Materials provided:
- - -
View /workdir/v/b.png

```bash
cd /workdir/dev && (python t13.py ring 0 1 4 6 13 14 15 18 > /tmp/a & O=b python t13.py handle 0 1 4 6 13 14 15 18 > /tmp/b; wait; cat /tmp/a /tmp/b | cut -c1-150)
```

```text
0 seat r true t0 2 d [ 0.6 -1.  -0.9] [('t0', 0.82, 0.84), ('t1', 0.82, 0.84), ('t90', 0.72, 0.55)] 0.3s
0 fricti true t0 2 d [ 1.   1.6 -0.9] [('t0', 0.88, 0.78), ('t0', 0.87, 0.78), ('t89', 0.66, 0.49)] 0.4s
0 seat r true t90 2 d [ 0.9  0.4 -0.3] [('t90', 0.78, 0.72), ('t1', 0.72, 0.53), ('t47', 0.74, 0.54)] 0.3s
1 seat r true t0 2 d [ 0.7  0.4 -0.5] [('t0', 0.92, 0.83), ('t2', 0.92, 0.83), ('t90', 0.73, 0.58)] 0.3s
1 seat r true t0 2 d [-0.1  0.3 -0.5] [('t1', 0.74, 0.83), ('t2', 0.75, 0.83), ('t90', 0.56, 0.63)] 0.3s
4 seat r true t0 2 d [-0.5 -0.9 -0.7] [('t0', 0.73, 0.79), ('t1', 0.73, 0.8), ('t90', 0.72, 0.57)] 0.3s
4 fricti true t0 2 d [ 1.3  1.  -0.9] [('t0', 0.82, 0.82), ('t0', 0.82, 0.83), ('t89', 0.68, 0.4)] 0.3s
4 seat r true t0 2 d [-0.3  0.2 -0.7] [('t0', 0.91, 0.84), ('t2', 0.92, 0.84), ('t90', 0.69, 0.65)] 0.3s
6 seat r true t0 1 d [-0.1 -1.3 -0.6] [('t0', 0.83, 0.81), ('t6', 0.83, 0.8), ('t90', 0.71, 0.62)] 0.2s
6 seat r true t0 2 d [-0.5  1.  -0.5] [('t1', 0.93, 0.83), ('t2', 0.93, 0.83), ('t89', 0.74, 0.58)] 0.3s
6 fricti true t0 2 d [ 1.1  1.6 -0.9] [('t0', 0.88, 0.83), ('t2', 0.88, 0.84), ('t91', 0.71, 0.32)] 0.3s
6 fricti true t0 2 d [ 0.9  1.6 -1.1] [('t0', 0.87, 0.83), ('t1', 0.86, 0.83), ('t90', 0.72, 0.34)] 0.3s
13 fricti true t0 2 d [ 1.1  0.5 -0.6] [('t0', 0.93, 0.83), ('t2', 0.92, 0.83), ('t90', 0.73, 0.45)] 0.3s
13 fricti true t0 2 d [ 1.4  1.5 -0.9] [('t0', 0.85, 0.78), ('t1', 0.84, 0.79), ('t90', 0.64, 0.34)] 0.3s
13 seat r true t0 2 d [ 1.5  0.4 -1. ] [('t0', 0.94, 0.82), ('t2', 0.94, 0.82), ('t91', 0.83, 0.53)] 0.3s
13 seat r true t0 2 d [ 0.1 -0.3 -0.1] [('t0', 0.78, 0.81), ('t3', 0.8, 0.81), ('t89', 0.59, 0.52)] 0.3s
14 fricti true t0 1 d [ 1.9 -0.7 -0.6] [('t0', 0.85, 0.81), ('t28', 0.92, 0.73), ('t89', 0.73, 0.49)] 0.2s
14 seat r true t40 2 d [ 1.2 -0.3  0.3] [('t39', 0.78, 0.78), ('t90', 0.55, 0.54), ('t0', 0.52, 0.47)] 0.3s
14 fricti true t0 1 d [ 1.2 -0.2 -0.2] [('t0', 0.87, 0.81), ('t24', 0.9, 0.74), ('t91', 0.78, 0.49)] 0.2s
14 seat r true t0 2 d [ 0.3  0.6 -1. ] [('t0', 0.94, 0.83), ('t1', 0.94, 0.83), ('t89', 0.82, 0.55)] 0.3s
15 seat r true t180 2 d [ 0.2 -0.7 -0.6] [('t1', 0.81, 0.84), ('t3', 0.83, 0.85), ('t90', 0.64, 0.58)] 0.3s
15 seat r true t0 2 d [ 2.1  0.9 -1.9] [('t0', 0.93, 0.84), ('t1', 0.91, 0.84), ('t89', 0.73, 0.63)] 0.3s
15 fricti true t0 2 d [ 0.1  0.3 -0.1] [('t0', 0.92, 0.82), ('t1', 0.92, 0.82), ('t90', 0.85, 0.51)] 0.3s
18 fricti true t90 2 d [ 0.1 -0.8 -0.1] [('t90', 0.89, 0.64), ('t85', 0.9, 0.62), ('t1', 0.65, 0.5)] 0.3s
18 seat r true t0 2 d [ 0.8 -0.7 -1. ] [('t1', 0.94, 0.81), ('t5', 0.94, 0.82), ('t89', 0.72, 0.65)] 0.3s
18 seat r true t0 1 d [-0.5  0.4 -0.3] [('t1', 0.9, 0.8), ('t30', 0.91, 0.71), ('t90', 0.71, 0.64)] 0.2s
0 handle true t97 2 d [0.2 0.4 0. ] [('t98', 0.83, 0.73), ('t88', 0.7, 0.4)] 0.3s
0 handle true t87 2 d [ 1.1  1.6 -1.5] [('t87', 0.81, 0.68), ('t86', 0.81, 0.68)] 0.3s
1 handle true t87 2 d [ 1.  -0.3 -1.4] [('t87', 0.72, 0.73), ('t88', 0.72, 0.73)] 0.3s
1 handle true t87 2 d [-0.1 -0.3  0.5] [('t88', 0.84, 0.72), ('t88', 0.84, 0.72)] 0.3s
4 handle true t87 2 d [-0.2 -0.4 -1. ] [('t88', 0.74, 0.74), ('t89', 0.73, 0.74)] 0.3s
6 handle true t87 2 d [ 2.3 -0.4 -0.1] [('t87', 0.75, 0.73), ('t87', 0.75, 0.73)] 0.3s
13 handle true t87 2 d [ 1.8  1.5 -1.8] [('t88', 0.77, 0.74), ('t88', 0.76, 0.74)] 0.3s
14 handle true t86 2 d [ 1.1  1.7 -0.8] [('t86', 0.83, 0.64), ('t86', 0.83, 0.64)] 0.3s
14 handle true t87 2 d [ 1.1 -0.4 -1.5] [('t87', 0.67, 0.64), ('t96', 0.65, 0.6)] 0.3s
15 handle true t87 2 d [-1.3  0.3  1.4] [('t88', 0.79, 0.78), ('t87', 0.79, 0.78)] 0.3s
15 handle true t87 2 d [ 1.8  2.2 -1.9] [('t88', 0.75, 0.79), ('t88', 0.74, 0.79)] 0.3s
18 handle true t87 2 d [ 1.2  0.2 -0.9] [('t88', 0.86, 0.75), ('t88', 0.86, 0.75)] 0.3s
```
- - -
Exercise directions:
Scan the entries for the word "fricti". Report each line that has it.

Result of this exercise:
0 fricti true t0 2 d [ 1.   1.6 -0.9] [('t0', 0.88, 0.78), ('t0', 0.87, 0.78), ('t89', 0.66, 0.49)] 0.4s
4 fricti true t0 2 d [ 1.3  1.  -0.9] [('t0', 0.82, 0.82), ('t0', 0.82, 0.83), ('t89', 0.68, 0.4)] 0.3s
6 fricti true t0 2 d [ 1.1  1.6 -0.9] [('t0', 0.88, 0.83), ('t2', 0.88, 0.84), ('t91', 0.71, 0.32)] 0.3s
6 fricti true t0 2 d [ 0.9  1.6 -1.1] [('t0', 0.87, 0.83), ('t1', 0.86, 0.83), ('t90', 0.72, 0.34)] 0.3s
13 fricti true t0 2 d [ 1.1  0.5 -0.6] [('t0', 0.93, 0.83), ('t2', 0.92, 0.83), ('t90', 0.73, 0.45)] 0.3s
13 fricti true t0 2 d [ 1.4  1.5 -0.9] [('t0', 0.85, 0.78), ('t1', 0.84, 0.79), ('t90', 0.64, 0.34)] 0.3s
14 fricti true t0 1 d [ 1.9 -0.7 -0.6] [('t0', 0.85, 0.81), ('t28', 0.92, 0.73), ('t89', 0.73, 0.49)] 0.2s
14 fricti true t0 1 d [ 1.2 -0.2 -0.2] [('t0', 0.87, 0.81), ('t24', 0.9, 0.74), ('t91', 0.78, 0.49)] 0.2s
15 fricti true t0 2 d [ 0.1  0.3 -0.1] [('t0', 0.92, 0.82), ('t1', 0.92, 0.82), ('t90', 0.85, 0.51)] 0.3s
18 fricti true t90 2 d [ 0.1 -0.8 -0.1] [('t90', 0.89, 0.64), ('t85', 0.9, 0.62), ('t1', 0.65, 0.5)] 0.3s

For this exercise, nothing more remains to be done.